Arsenal were down to ten men but a defiant goal up, Barcelona were beginning to believe that God had forgotten them. For a brief instant, hope flickered and seemed ready to burst into flame. Then a goal, and hope collapsed like a house of cards. Glorious no longer, Arsenal bitterly accepted their right to be called the first loser in the Champions League.

But everybody except Barcelona lost. If winning is the only way of validating the sporting experience, the Champions League has 31 non-teams. Next season, there will be 32 more clubs at the start, and 31 more losers at the end. Losing is a big thing in sport, perhaps the biggest. Winners get more space in the papers, but it is the losers that have numbers on their side.
But we repress the idea of losing. So much of the sporting experience is about anticipation: the sort of things we might do, when it all begins.

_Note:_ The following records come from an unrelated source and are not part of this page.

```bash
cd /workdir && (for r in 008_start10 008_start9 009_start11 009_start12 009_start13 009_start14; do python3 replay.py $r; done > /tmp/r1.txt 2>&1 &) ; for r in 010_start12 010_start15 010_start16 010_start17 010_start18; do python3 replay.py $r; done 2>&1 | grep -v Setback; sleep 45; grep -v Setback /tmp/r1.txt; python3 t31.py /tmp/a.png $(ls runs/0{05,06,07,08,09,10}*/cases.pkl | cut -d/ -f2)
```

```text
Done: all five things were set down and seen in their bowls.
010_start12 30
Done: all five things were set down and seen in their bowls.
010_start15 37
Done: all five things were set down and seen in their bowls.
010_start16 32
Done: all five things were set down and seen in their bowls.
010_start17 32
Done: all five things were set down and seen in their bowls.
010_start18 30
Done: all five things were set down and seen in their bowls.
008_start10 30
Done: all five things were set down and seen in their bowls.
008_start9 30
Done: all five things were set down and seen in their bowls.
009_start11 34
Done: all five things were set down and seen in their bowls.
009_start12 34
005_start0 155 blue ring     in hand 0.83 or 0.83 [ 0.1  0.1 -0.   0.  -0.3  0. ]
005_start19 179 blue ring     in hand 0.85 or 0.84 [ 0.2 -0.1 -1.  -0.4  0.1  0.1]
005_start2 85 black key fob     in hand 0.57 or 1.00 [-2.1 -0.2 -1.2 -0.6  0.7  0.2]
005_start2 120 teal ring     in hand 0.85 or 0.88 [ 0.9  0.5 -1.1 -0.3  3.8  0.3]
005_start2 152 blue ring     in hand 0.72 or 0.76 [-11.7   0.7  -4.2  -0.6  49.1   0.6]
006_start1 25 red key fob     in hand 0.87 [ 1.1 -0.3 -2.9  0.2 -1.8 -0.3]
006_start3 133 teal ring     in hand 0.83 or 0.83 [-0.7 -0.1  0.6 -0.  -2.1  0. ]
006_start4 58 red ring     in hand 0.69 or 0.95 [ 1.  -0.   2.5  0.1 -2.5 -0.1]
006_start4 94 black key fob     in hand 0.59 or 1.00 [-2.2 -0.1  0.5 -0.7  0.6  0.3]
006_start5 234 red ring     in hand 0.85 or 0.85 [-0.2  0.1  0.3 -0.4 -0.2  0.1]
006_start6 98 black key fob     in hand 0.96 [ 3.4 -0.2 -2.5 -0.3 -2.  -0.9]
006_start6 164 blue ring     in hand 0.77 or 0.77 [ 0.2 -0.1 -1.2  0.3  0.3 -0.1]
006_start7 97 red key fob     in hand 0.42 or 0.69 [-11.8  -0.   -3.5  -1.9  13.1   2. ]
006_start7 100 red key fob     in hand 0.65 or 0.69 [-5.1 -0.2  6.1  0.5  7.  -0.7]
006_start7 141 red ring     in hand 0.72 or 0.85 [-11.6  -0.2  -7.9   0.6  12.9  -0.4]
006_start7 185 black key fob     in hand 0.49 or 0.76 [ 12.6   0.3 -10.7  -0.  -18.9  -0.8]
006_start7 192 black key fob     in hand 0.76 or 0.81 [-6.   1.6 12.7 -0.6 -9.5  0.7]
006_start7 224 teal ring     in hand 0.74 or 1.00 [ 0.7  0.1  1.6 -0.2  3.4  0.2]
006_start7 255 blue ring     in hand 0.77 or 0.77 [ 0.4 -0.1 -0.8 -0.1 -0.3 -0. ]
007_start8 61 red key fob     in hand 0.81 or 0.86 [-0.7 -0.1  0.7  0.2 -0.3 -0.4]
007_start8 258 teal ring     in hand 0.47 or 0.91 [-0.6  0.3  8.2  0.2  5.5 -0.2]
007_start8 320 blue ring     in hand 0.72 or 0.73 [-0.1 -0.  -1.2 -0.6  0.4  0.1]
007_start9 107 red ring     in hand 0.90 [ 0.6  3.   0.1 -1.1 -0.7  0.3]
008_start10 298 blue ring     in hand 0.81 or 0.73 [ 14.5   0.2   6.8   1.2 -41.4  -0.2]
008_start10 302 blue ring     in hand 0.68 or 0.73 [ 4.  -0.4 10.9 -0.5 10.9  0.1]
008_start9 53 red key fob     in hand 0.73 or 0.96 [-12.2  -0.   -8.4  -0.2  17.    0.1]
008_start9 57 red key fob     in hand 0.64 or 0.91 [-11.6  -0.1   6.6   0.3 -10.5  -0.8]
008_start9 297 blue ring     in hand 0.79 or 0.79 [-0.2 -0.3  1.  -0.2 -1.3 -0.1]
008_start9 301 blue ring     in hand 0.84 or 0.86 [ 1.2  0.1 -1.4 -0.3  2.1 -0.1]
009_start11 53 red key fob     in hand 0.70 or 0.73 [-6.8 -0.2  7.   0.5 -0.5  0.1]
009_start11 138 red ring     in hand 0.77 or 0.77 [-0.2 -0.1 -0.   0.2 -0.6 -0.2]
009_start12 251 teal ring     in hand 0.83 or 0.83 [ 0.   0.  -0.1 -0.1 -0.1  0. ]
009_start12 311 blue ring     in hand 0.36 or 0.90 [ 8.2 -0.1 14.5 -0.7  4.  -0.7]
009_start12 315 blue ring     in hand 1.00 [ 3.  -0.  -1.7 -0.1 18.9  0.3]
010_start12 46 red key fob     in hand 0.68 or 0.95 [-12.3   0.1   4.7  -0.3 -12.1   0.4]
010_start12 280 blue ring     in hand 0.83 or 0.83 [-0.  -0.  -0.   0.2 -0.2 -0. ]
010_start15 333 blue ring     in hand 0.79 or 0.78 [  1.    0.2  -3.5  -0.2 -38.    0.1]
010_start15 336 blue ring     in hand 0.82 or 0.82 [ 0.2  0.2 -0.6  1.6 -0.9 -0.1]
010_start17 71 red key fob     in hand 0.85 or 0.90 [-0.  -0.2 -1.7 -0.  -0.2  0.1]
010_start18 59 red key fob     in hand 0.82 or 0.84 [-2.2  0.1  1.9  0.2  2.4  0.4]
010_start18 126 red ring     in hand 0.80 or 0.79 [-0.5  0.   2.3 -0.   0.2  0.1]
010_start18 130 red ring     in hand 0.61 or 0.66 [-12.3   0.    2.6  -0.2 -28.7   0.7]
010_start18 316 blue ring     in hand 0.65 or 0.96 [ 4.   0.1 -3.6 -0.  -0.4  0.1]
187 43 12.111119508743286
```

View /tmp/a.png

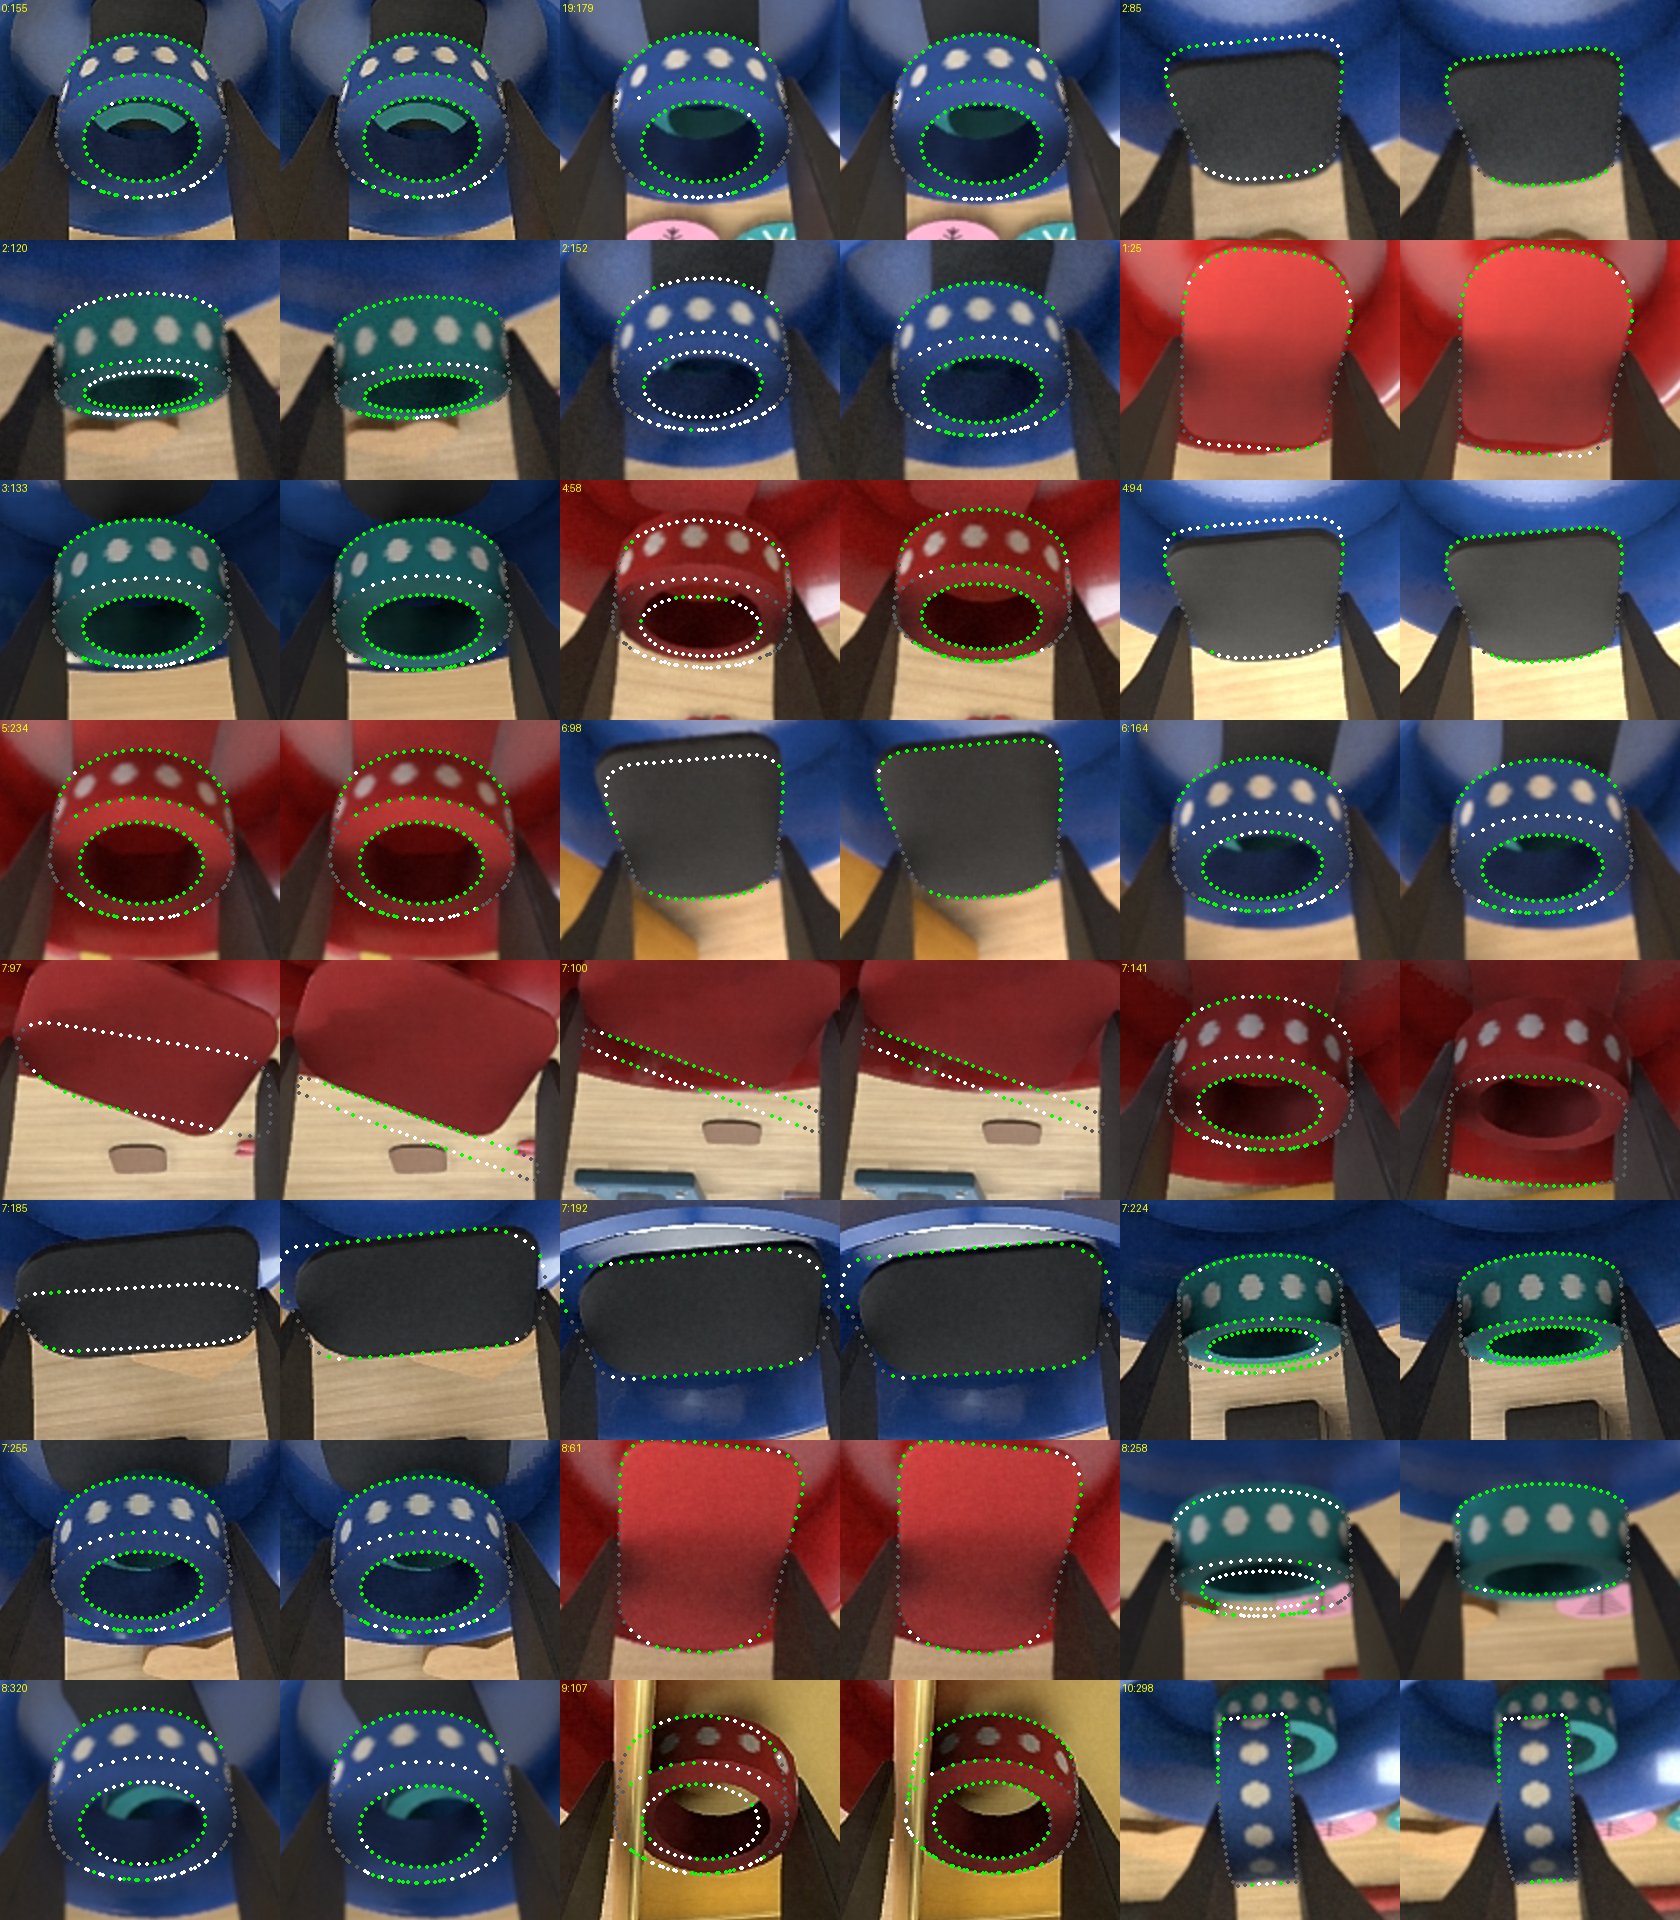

And in anticipation, we are all champions, and the teams we follow and cheer for and cherish are always unbeatable. Until, of course, we are beaten.
Defeat is the sporting experience that dare not speak its name. Defeat is the thing that keeps us coming back: for when victory is certain, where is the joy? A mismatch brings no pleasure to the winner, and we call such victories hollow.

Victory is not much of a dish unless it is seasoned with the possibility of defeat. And even when teams or individuals dominate for a sustained period of time, we know that defeat will get them in the end. It always does: Pete Sampras, Michael Schumacher, West Indies, Liverpool, Manchester United, Australia. Defeat is thrilling, defeat is intoxicating, defeat is the most exciting thing in sport, apart, that is, from winning. Defeat is an important — perhaps the most important — part of the sporting life. Certainly, football fans and those who bet on horses know that.

To say that winning is the only thing in sport is to say that Tabasco is the only thing in a Bloody Mary. The Tabasco gives you the zing and the bite, but it is not the Tabasco that intoxicates, and it is not the Tabasco that keeps you coming back for more. Without defeat there is no victory; without losers, there is no winner. We celebrate the winners: and we do so while repressing the thought that every winner floats high on buoyancy on the tears of the losers. We should be for ever grateful to every loser. Without losers there is no sport.

We who follow sport are hooked on the twists and turns of the narrative: the ever-changing cast of heroes and villains, the thrilling alternations of victory and defeat. It is the unexpected victory that is always the sweetest, because it comes so close to defeat.

Arsenal were within a Thierry Henry miss of a wonderfully unlikely win. This time 12 months back, Liverpool provided the miracle that Arsenal narrowly failed to deliver. Last summer, England won the Ashes, and the joy of the victory sprang from almost 20 years of unbroken defeat by Australia, and intermittent defeat by practically everybody else. Without that history of defeat, victory would have been far less sweet. Defeat is a constituent part of sporting joy.

We are as hooked on defeat as we are on victory. Sport would not be sport without misery, without despair, without hopelessness. Victory is for wimps: it is in defeat that the true spirit of sport is to be found.